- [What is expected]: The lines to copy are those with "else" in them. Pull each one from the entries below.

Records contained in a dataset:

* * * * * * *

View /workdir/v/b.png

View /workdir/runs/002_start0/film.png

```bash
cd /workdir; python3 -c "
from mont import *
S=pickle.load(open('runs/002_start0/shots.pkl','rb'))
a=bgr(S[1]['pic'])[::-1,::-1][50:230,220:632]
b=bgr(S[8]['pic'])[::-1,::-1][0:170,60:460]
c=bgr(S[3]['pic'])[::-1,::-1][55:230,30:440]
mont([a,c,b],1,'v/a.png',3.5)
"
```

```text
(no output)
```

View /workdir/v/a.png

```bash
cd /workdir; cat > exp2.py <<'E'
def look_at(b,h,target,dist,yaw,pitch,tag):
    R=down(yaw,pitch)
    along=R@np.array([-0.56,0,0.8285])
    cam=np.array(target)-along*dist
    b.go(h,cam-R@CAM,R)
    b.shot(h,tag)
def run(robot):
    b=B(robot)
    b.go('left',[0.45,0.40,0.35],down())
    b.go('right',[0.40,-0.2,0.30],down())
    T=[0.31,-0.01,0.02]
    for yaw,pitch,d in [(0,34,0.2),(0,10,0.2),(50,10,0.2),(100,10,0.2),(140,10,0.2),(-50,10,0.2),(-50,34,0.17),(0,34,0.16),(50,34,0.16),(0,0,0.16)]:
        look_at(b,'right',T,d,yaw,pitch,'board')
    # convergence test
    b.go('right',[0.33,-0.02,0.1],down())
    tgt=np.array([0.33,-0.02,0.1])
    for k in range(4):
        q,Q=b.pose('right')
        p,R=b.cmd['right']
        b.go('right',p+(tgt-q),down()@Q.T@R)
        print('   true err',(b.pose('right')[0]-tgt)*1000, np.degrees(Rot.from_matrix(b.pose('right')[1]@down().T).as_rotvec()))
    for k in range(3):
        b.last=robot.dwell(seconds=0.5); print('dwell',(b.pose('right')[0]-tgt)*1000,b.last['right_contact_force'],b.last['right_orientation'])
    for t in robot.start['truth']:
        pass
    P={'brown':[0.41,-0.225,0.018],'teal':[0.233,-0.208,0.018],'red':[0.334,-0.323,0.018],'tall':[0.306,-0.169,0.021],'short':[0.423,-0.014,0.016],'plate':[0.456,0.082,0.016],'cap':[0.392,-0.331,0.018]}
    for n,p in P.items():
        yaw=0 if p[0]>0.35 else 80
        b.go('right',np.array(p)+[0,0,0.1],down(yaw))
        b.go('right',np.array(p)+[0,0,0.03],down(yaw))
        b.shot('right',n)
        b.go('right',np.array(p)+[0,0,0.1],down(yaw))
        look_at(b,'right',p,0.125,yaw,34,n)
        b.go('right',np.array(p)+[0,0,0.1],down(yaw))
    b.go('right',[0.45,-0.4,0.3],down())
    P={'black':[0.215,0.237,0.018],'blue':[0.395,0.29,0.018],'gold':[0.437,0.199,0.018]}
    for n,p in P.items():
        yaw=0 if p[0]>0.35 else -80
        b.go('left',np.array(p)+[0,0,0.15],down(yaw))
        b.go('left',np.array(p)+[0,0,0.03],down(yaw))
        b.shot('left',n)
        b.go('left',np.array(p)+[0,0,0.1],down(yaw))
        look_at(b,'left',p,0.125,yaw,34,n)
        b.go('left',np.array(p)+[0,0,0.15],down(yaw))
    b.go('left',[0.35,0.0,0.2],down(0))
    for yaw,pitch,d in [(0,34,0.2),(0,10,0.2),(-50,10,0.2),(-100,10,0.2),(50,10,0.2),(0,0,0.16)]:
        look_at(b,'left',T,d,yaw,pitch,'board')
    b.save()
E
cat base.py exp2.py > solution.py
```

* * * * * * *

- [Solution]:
        yaw=0 if p[0]>0.35 else 80
        yaw=0 if p[0]>0.35 else -80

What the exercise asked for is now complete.